Magazine Journal intime

Tapins

Publié le 15 mai 2009 par Lephauste

J'ai fait le pied de grue sur les chantiers, chanté la chanson des maçons, filé mes bas dans les dépôts, les hangars, les entrepôts. Je me suis offert à qui voulait, pour trois francs six sous que je le servisse. Libraire, petite main, arpette, magasinier, chauffeur ... Mais j'ai jamais gagné ma vie, je l'ai perdue dans les délices. J'ai travaillé en autochtone, parfois hilare, parfois aphone mais jamais vraiment concerné par l'encours des affaires à faire. Je pointais chez un tel, émargeais chez l'autre, au cachet, à l'heure, à la tache. Rarement pour des honoraires mais bien docile aux horaires, j'arpentais les salles d'embauche en prostitué modèle standard.

- Ça vous va ? Ça ira ! Alors demain huit heures, soyez ponctuel. On vous écrira.

J'étais diplomé des écoles, Certificat d'Etudes Primaires. Je me lançais sans barguigner à l'assaut de la carrière, je fendais l'air.

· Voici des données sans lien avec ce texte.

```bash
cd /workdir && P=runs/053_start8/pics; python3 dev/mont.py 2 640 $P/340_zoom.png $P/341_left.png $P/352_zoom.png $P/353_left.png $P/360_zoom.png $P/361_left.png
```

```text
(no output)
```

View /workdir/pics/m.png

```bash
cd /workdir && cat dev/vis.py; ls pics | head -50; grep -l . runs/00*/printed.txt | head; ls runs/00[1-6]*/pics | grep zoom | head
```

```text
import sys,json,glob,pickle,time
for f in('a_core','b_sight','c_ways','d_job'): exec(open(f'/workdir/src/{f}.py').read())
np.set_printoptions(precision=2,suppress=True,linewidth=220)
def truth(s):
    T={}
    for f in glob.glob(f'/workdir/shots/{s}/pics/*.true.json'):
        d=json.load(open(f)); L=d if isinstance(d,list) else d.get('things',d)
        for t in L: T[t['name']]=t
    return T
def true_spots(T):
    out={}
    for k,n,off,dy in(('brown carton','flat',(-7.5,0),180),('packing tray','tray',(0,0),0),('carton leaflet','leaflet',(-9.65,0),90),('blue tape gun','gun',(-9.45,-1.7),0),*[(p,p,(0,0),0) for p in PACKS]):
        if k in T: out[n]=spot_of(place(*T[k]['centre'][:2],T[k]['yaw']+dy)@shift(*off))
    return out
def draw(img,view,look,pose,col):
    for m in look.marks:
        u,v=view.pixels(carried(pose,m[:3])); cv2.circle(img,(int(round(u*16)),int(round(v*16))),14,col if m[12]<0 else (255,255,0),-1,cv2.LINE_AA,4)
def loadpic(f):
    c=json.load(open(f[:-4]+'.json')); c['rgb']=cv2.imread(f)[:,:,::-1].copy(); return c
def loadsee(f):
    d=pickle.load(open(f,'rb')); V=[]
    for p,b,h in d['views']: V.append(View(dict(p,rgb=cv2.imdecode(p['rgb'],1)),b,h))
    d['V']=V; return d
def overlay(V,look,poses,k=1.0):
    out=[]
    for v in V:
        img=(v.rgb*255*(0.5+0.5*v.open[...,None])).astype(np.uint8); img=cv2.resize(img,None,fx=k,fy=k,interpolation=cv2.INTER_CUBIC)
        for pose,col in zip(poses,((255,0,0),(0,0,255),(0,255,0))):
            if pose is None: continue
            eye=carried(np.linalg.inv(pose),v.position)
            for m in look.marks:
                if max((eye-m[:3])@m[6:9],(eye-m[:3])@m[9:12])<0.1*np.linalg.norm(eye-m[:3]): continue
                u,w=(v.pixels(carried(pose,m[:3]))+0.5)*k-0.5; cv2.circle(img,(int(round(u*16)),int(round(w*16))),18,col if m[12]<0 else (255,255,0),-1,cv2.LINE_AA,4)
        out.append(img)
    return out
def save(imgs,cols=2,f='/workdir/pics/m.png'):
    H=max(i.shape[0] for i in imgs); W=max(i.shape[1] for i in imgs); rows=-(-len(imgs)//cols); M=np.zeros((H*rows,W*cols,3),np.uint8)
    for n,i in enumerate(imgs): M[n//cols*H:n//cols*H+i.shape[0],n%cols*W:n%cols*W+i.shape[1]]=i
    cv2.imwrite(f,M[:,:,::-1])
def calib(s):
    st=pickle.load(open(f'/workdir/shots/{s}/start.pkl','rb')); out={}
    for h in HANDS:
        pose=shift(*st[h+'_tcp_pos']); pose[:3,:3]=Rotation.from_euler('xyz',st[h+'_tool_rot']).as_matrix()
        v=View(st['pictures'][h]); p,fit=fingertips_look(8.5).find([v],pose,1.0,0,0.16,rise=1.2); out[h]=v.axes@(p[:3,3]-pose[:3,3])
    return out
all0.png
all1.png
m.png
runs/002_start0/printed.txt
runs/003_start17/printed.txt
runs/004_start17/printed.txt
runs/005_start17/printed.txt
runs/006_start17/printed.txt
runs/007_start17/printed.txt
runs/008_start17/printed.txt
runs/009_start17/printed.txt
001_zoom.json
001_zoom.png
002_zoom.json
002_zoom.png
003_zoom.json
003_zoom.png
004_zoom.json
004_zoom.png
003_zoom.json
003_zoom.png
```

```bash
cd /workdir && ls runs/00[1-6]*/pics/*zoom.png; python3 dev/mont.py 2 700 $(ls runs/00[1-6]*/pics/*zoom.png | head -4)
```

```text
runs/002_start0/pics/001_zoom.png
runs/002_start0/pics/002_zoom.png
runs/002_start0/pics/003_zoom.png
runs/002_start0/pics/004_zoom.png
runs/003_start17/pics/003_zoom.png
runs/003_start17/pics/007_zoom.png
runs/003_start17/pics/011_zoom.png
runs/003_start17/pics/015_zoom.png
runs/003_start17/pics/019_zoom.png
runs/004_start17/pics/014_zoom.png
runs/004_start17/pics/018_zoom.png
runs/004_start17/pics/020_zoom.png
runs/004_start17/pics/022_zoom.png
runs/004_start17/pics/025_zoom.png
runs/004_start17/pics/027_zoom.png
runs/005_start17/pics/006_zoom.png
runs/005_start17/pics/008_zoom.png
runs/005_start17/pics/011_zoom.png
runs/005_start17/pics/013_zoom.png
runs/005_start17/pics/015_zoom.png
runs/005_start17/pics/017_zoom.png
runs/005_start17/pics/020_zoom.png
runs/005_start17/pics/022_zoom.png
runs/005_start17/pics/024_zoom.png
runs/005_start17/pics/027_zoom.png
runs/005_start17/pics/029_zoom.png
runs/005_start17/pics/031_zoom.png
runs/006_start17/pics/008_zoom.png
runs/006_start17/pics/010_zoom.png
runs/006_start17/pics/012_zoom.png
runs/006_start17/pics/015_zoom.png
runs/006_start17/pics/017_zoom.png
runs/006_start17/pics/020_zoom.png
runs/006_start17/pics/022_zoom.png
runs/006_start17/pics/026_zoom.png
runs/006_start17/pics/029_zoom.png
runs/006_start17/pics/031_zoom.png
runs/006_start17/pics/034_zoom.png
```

Qu'on se tienne bien ! J'arrivais, j'allais arriver ... On verrait ça ! Oui, mais que faire ? Tendre vers l'improbable en usant des possibles, faire carrière en coulisses tout en rinçant "les verres au fond du café ... J'ai bien trop à faire pour pouvoir aimer" ... La plonge ? En voila un beau métier ! Et pourquoi pas cuisine tant que tu y es ? Je fis celui qui n'entend pas et me le gardais pour moi. Je ferais cuisinier puisque les autres voulaient tous faire affamés de pouvoir, de savoir et assoiffés de gains et réussir, R.E.U.S.S.I.R ? Un mot d'ordre ! Un concept, s'épanouir, vivre pleinement l'épanouissement de sa carrière à laquelle était adossée, c'était écrit quelque part  dans les tablettes, l'échelle de l'ascension sociale ...

- Un enfant ? Mais tu n'y penses pas, Paul va être démobilisé, ma boite va être délocalisée, mon poste est conservé, au titre du 1% patronal et en plus, tiens toi bien ! Nous venons de faire l'acquisition d'un ravissant bungalow au bord de la mer d'Aral. Sans compter que tante Emeline est au mieux avec le médecin du demi-frère du père de celui qui bien que n'ayant pas vu l'ours vit comme un nabab, avec le RMA.

Je me postais donc au pied de l'échelle et j'attendis que les portes s'ouvrent. Ce qu'elles firent au bout d'un bref moment. Tu veux être cuisinier toi ? C'est pas demain la veille. Et après demain ? C'est trop tard ! Mais si tu veux il y a les cuivres à faire... La dure leçon d'humilité, l'apprentissage lent mais fructueux, la capilarité des connaissances qui du maître au disciple foisonnent au premier regard. Les gestes patiemment répéttés, jusqu'à l'obtention d'une pâte légère et homogène : Laissez reposer et pendant ce temps mettez en oeuvre la seconde partie de la recette qui consiste en la confection d'un appareil de crème patissière, de fruits confits et de marasquin. Procéder comme suit (Planche et Sylvestre, 1977). Et je fis de brèves fortunes que j'engloutissais en des temps records pour oublier les calcinations, le gras et le maigre qui se dévoraient de flammes et de vapeurs. Et transforment tout bon cuisinier en son propre produit, pour peu que le terroir l'ai laissé filer à travers champs. J'étais dans la cambuse, à la place de maman. Grouillot, peluches, parer, laver, émincer, ciseler, fondre, farcir, brider, brocher, décanter, dresser, napper, gâte-sauce, cuire, pocher, frire, blanchir, faire un roux, un blond, un brun, lier, tremper, gueuler, brailler, boire, éviscérer, foncer, faire une abaisse, six huit tours, chemiser, découper, flamber, rôtir, braiser, ça alors ! Monder et à l'immondice, à la fin du service, sourire. Ce pendant que le chef fait le tour de la salle, se fait soigner par le gratin :

- Ah mon salaud ! C'était divin ! Mais comment faites vous donc ?

Comme vous je fais tout comme vous. Je fais Hum ! Je fais Ha ! Je fais Ho ! Et après, je rentre à la maison.